TVRINews, Jakarta
Suku Dinas Kesehatan (Sudinkes) Jakarta Selatan (Jaksel) telah menggelar pemeriksaan mamografi gratis bagi warga sebagai langkah memperkuat deteksi dini kanker payudara. Hal tersebut, diungkapkan oleh Kepala Sudinkes Jakarta Selatan, Debi Intan Suri.
Di mana, kegiatan tersebut diselenggarakan oleh Tim Penggerak Pemberdayaan dan Kesejahteraan Keluarga (TP PKK) Jakarta Selatan serta Yayasan Kanker Payudara Indonesia (YKPI).
Lebih lanjut, ia menuturkan jika pemeriksaan tersebut merupakan bagian dari upaya pemerintah menekan tingginya kasus kanker payudara dan kanker leher rahim (serviks).
“Program ini menjadi salah satu langkah pemerintah untuk menekan angka kesakitan akibat kanker payudara dan kanker serviks yang hingga kini masih cukup tinggi,” ujar Debi di Jakarta, Kamis, 16 Juli 2026.
Menurutnya, mamografi merupakan pemeriksaan menggunakan sinar-X dosis rendah yang berfungsi mendeteksi kelainan pada jaringan payudara. Dengan pemeriksaan ini, potensi kanker dapat diketahui lebih awal sehingga peluang keberhasilan pengobatan menjadi lebih besar.
Tak hanya itu, ia menuturkan jika layanan skrining dilaksanakan selama dua hari, yakni 15–16 Juli 2026, dengan kuota 100 peserta. Nantinya, sebanyak 50 peserta pada hari pertama berasal dari masyarakat umum dan anggota PKK, sedangkan 50 peserta pada hari kedua merupakan aparatur sipil negara (ASN) di lingkungan Pemerintah Kota Jakarta Selatan.

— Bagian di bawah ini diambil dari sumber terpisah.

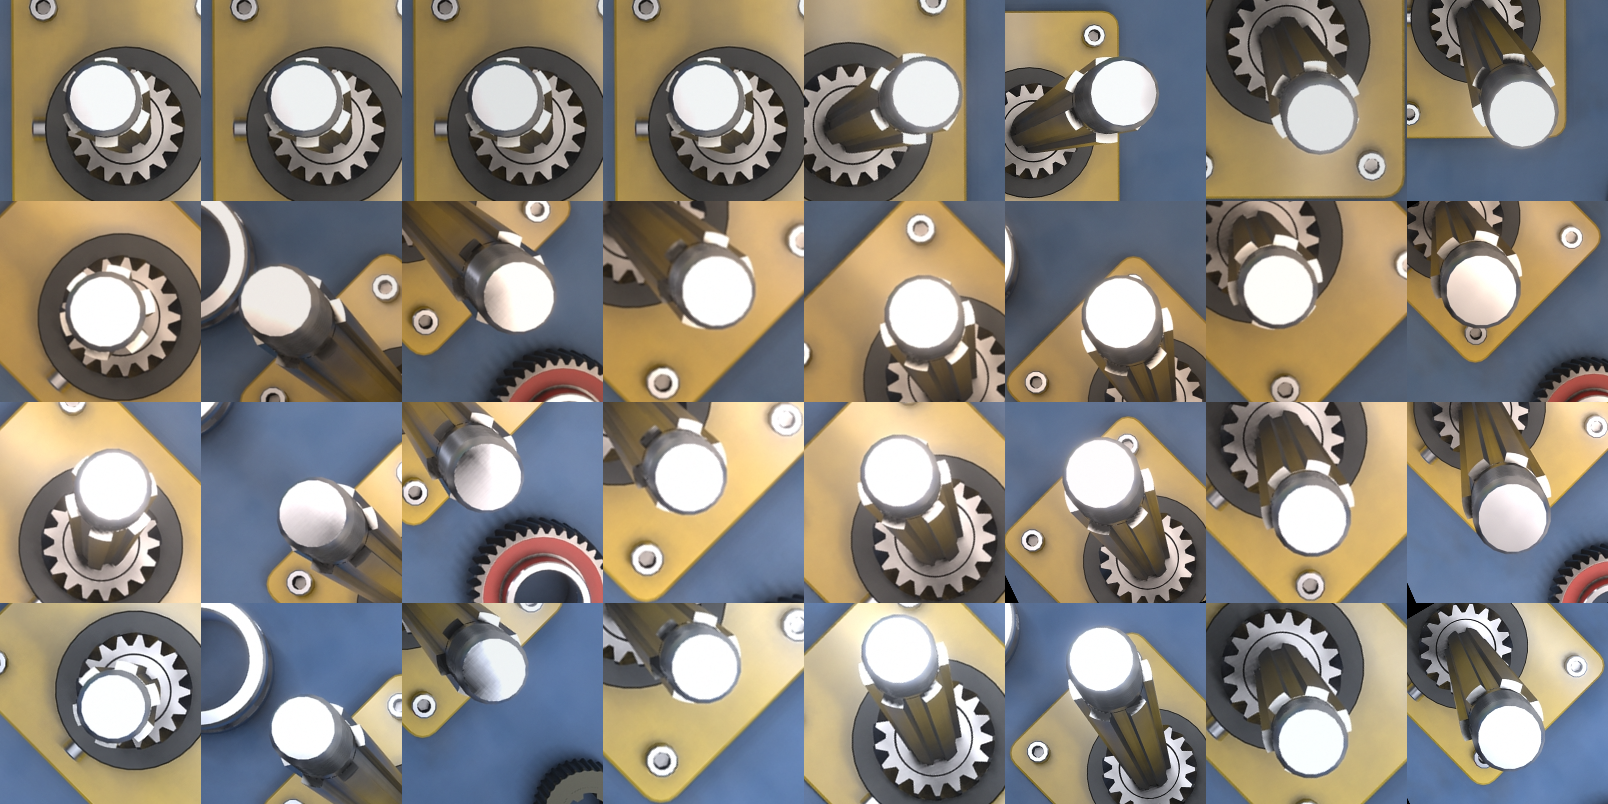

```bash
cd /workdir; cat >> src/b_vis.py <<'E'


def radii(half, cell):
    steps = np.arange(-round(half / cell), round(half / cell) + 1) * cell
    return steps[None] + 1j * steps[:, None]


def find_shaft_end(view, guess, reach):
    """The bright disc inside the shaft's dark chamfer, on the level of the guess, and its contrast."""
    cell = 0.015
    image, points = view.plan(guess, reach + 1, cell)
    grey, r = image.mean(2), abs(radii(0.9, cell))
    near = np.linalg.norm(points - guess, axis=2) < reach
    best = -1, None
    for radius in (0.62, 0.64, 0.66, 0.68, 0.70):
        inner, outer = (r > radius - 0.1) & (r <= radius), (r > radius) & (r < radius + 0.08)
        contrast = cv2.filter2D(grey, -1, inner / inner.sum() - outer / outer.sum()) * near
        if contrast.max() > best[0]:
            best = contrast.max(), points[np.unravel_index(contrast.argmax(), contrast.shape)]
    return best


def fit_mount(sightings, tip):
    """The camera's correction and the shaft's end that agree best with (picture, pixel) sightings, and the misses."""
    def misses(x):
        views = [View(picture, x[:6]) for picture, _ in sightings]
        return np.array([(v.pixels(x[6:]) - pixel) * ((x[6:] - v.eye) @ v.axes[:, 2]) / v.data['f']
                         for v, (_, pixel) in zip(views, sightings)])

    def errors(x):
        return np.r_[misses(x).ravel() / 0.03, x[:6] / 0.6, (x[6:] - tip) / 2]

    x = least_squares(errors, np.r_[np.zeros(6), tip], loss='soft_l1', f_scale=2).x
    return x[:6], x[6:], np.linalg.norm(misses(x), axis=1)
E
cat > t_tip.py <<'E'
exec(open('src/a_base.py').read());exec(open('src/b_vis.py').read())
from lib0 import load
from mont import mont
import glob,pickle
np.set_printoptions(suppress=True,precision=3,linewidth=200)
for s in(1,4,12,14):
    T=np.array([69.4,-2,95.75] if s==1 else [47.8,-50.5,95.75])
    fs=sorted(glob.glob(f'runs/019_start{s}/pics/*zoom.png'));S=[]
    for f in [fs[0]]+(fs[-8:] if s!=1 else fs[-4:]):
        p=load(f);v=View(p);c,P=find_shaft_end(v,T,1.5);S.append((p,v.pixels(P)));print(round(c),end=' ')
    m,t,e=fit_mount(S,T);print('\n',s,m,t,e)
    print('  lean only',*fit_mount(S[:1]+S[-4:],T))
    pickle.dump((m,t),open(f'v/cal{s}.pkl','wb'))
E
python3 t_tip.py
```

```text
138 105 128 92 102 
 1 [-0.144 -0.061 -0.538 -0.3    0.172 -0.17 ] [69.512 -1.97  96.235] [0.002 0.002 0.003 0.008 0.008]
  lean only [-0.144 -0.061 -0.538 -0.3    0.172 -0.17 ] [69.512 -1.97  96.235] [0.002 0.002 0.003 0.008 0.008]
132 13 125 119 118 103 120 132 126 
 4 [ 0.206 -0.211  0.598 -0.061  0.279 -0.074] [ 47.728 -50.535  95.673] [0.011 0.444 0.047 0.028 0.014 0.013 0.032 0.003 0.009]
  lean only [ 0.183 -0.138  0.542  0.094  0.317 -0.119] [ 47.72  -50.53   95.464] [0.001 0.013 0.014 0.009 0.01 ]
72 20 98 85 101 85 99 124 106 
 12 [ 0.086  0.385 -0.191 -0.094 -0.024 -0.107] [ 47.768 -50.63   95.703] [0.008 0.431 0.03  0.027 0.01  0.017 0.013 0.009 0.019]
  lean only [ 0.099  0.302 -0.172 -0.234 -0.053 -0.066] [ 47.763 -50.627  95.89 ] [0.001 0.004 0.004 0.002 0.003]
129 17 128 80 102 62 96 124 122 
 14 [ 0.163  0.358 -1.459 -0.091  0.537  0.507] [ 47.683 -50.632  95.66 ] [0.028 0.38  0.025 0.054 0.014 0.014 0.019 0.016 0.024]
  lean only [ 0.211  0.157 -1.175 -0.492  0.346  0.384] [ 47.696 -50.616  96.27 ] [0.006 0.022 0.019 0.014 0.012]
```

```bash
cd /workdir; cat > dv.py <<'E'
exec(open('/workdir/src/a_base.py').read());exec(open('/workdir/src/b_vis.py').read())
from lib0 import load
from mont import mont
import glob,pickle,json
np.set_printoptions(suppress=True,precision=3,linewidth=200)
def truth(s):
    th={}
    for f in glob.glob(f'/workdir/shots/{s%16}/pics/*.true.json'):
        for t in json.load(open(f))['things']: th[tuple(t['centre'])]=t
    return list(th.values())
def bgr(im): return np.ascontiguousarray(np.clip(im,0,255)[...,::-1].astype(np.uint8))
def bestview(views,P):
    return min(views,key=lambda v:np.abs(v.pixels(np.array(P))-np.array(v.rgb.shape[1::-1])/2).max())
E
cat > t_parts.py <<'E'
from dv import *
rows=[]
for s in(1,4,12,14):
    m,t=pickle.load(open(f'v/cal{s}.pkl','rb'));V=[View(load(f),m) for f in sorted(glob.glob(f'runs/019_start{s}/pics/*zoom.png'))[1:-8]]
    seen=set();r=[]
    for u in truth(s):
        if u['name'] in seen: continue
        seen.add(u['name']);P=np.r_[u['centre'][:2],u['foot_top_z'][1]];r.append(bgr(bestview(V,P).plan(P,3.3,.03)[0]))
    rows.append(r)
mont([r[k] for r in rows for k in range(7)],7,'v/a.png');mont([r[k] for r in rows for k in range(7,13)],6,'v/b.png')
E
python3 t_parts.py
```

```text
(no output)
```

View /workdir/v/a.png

Ia juga menerangkan, jika kegiatan tersebut juga bertujuan memperoleh gambaran kondisi kesehatan payudara masyarakat di Jakarta Selatan sebagai bahan evaluasi dalam penyusunan program pencegahan dan pengendalian kanker.
“Kami berharap melalui skrining ini, kasus kanker yang selama ini belum terdeteksi dapat ditemukan lebih awal sehingga penanganannya bisa dilakukan sejak stadium dini,” katanya.
Ketua TP PKK Jakarta Selatan, Azizah Syafrin, menyebut pemeriksaan mamografi gratis menjadi kesempatan bagi perempuan untuk memeriksa kondisi kesehatannya tanpa terbebani biaya. Menurutnya, deteksi dini menjadi kunci penting dalam menekan risiko kematian akibat kanker.
Ia berharap hasil pemeriksaan yang akan diterima peserta sekitar dua pekan mendatang menunjukkan kondisi yang baik. Azizah juga mendorong agar program pemeriksaan kesehatan gratis serupa dapat terus diperluas sehingga semakin banyak perempuan memperoleh akses terhadap layanan deteksi dini.
Data Dinas Kesehatan Provinsi DKI Jakarta menunjukkan angka kematian akibat kanker di Jakarta meningkat sekitar 33 persen pada 2025. Pada 2024, penyakit kanker menjadi salah satu penyebab kematian tertinggi dengan jumlah 5.729 kasus, sehingga upaya skrining dan deteksi dini dinilai semakin penting untuk menekan angka tersebut.